2021年に黒尾さんと出会ったことで、その向こう側に、まだ出会っていないたくさんの「黒尾さん的な存在」を実感し、「反転授業の研究」を再起動することにした。

「オンラインで学ぶ!反転授業入門」

第2波の2013-2016年の頃は、ICT環境が十分に整っておらず、「反転授業」を実践するにはハードルが高かった。そのため、「動画講義の作り方」「アクティブ・ラーニング」「ファシリテーション」「授業設計」など、関連するテーマでの講座を行ったが、「反転授業」そのものをテーマにした講座は実施しなかった。
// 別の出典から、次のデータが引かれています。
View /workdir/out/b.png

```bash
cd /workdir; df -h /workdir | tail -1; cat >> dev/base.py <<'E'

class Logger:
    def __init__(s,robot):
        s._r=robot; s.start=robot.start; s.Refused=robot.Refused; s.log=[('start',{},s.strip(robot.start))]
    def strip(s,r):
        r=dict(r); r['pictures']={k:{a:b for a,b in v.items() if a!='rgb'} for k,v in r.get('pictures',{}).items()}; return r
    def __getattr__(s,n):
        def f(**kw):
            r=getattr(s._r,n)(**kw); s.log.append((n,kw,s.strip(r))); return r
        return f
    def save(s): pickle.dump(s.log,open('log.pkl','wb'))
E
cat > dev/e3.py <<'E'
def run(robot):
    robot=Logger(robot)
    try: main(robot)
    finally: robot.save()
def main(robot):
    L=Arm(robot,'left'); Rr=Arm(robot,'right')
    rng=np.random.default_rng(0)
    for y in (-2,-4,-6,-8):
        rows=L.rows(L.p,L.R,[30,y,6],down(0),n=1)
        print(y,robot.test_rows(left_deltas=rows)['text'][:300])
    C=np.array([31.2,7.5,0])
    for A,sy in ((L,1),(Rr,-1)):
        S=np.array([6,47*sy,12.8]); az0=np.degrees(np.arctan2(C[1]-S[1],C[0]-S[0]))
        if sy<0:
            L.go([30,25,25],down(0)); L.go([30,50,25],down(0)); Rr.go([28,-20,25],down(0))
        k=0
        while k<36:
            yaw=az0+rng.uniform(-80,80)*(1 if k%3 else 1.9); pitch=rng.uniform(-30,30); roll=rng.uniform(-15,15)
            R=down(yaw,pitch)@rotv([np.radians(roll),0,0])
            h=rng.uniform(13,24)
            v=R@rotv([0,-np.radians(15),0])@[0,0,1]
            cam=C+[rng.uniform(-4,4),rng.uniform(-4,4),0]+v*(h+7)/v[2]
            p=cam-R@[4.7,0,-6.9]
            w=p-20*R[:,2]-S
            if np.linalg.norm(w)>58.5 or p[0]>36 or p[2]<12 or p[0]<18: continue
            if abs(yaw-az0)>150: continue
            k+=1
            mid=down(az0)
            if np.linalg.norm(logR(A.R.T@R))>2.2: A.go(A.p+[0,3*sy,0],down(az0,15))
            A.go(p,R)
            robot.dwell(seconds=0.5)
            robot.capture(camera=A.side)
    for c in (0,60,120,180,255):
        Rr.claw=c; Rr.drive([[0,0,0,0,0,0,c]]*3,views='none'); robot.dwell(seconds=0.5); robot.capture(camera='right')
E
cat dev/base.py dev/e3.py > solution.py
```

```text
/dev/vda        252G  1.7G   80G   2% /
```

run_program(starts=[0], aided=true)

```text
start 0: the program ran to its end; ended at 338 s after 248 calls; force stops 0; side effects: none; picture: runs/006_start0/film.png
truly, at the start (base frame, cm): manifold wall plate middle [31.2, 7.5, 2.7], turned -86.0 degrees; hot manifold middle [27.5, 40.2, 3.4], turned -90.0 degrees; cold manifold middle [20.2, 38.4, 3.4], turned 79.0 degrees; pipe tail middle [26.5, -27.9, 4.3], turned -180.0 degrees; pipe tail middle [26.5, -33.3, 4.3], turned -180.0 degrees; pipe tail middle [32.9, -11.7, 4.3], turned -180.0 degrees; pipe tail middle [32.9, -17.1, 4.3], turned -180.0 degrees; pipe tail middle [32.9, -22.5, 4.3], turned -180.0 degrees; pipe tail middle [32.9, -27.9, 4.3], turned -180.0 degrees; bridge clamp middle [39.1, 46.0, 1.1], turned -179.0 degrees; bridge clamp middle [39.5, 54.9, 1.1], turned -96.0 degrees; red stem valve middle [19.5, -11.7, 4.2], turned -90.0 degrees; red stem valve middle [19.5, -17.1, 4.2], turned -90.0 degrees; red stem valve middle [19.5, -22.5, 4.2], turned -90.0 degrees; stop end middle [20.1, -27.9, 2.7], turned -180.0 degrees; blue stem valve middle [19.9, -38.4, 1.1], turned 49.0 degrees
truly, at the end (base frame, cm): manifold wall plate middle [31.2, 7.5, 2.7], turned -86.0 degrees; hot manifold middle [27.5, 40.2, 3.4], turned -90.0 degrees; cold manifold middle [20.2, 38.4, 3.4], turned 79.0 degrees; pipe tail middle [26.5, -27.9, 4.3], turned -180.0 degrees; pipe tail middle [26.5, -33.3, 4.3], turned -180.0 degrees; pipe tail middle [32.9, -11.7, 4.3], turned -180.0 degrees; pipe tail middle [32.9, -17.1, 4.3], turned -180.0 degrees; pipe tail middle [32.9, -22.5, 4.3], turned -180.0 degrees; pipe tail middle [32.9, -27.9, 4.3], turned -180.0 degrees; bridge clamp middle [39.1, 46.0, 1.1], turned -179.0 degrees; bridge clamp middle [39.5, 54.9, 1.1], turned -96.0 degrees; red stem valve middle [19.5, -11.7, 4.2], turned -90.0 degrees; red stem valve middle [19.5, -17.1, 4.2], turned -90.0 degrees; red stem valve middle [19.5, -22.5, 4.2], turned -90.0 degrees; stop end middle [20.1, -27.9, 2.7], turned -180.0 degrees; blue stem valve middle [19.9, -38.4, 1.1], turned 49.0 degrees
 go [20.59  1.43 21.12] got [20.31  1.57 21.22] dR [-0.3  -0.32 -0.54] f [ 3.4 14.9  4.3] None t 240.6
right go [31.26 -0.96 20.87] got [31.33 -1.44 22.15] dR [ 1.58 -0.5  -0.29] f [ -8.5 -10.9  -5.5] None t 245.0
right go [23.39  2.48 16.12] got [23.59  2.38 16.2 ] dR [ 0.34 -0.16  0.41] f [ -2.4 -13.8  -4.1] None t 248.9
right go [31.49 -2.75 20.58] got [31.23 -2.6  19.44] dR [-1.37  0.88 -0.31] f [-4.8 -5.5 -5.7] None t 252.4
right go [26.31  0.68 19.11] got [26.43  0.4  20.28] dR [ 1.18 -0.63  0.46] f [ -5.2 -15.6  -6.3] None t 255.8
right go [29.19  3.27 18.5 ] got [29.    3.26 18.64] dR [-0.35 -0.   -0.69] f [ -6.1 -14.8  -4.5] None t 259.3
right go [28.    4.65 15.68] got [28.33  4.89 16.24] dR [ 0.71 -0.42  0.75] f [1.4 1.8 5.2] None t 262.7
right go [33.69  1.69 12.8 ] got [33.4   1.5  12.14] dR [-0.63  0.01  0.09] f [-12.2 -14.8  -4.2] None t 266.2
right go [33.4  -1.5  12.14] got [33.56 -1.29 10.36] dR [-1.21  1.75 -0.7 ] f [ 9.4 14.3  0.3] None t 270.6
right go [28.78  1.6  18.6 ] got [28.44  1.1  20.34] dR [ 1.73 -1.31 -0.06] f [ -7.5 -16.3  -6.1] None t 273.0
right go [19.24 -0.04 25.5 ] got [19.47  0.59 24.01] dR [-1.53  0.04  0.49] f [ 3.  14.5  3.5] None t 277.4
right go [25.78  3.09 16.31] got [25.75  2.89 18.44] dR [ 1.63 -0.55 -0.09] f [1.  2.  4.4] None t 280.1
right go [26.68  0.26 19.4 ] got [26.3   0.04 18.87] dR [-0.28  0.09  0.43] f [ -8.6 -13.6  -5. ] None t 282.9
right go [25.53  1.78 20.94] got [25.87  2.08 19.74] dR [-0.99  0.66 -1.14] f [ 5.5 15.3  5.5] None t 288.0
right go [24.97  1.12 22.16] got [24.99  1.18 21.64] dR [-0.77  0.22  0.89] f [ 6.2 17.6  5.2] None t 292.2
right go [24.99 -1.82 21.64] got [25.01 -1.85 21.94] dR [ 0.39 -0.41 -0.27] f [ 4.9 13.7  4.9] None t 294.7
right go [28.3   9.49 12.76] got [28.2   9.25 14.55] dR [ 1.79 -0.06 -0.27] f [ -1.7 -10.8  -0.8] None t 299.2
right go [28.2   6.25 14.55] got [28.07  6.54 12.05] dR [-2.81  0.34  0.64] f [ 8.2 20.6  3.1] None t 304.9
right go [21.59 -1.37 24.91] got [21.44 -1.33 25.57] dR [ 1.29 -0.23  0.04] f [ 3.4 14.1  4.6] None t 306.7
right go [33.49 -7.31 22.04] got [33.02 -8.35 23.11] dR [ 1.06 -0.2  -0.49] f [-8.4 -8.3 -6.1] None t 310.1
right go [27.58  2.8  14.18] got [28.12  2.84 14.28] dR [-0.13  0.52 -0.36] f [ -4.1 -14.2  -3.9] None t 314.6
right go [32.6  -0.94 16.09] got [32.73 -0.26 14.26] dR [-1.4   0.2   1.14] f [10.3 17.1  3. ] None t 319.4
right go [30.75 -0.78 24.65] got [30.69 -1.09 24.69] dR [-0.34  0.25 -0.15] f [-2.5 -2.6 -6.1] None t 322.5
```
第2期のスタートにあたり、黒尾さんの反転授業の実践を中心に据え、それを支える形で、田原真人、千田瑛子が、「経験学習の原理」「ファシリテーション」「コミュニティ型の学び」などのテーマの講義を作成した。また、松田哲士が、予備校や高校で悪戦苦闘しながらどのようにマインドセットを転換してきたのかの体験をシェアした。

37名の受講者と一緒に1ヶ月半(全6回)のオンライン講座「オンラインで学ぶ!反転授業入門」を実施し、新たな出会いが生まれ、新たな関係性がスタートした。この講座は、「反転授業の研究」コミュニティの再起動を本格化していくだろう。

受講料は、10%が事務局、残りの90%を、まず4人で均等配分し、その後、各自が自分を含む4人にコメント付きで分配する「シェアリングバリュー方式」で分配する。この方式は、第1期のオンライン講座の時に福島毅さんが開発し、運営チームの収益分配に導入していたものだ。収益分配ルールは、それぞれの運営チームが相談して決めることになると思うが、第2期の最初の講座を「シェアリングバリュー方式」で分配したので、次回以降の雛形になると思う。

講座内容は、原稿にまとめて出版する方向で準備中です。

今後、「反転授業の研究」コミュニティでは、年に3-4回のペースで、様々なテーマのオンライン講座を展開していく予定だ。